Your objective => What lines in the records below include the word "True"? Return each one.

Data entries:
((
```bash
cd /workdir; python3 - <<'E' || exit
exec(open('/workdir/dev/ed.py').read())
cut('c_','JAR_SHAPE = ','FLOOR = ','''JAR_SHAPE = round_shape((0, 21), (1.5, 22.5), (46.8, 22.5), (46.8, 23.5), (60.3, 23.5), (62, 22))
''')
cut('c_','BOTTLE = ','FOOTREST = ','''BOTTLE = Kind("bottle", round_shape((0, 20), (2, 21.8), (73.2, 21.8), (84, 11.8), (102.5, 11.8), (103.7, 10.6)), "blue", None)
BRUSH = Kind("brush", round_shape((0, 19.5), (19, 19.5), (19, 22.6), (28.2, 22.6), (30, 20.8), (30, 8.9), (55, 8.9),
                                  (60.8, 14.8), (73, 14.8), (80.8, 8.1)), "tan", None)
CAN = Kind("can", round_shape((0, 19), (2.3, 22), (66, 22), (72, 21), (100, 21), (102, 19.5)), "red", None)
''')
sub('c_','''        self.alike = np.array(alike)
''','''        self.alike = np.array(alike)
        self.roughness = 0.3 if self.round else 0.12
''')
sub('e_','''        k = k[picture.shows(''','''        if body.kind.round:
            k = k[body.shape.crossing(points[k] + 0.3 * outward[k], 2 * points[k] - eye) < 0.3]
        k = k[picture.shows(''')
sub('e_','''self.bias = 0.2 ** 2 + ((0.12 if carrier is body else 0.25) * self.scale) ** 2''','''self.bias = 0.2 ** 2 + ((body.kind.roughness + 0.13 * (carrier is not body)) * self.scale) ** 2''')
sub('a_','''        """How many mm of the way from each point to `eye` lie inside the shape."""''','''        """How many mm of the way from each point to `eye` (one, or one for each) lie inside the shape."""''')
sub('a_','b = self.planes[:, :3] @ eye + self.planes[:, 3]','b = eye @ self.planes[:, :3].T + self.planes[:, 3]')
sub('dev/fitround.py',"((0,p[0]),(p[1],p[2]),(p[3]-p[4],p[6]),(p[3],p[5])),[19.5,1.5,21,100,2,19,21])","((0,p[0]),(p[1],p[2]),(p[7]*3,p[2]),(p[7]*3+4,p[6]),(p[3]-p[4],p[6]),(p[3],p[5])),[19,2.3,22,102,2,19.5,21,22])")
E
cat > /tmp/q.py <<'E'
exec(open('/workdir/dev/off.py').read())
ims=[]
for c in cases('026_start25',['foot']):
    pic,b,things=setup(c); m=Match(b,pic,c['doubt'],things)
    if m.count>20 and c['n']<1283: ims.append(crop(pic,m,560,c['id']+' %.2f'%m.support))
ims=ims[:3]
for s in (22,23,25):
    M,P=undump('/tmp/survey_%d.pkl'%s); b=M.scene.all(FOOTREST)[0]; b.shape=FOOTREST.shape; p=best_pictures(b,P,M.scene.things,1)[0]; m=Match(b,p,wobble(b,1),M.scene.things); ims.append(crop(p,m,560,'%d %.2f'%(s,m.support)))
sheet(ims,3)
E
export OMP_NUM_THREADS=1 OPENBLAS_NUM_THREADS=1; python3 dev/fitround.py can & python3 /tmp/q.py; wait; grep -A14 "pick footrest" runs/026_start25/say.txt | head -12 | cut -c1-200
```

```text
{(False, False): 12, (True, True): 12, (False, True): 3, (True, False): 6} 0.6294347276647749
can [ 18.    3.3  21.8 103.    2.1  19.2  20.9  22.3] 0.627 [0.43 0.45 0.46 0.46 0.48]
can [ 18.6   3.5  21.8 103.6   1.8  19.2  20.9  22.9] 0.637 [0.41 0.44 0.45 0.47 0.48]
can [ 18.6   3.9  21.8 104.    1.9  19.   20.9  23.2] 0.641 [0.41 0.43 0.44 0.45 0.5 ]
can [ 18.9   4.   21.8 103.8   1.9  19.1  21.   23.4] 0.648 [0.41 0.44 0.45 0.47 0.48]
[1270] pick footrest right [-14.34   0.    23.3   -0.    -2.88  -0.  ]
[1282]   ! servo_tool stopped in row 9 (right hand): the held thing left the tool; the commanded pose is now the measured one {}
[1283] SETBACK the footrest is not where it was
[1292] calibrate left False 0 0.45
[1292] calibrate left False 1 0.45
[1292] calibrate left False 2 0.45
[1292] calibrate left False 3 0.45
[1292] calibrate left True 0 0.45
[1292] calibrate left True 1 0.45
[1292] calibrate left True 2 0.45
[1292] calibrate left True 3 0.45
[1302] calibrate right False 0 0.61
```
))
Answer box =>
{(False, False): 12, (True, True): 12, (False, True): 3, (True, False): 6} 0.6294347276647749
[1292] calibrate left True 0 0.45
[1292] calibrate left True 1 0.45
[1292] calibrate left True 2 0.45
[1292] calibrate left True 3 0.45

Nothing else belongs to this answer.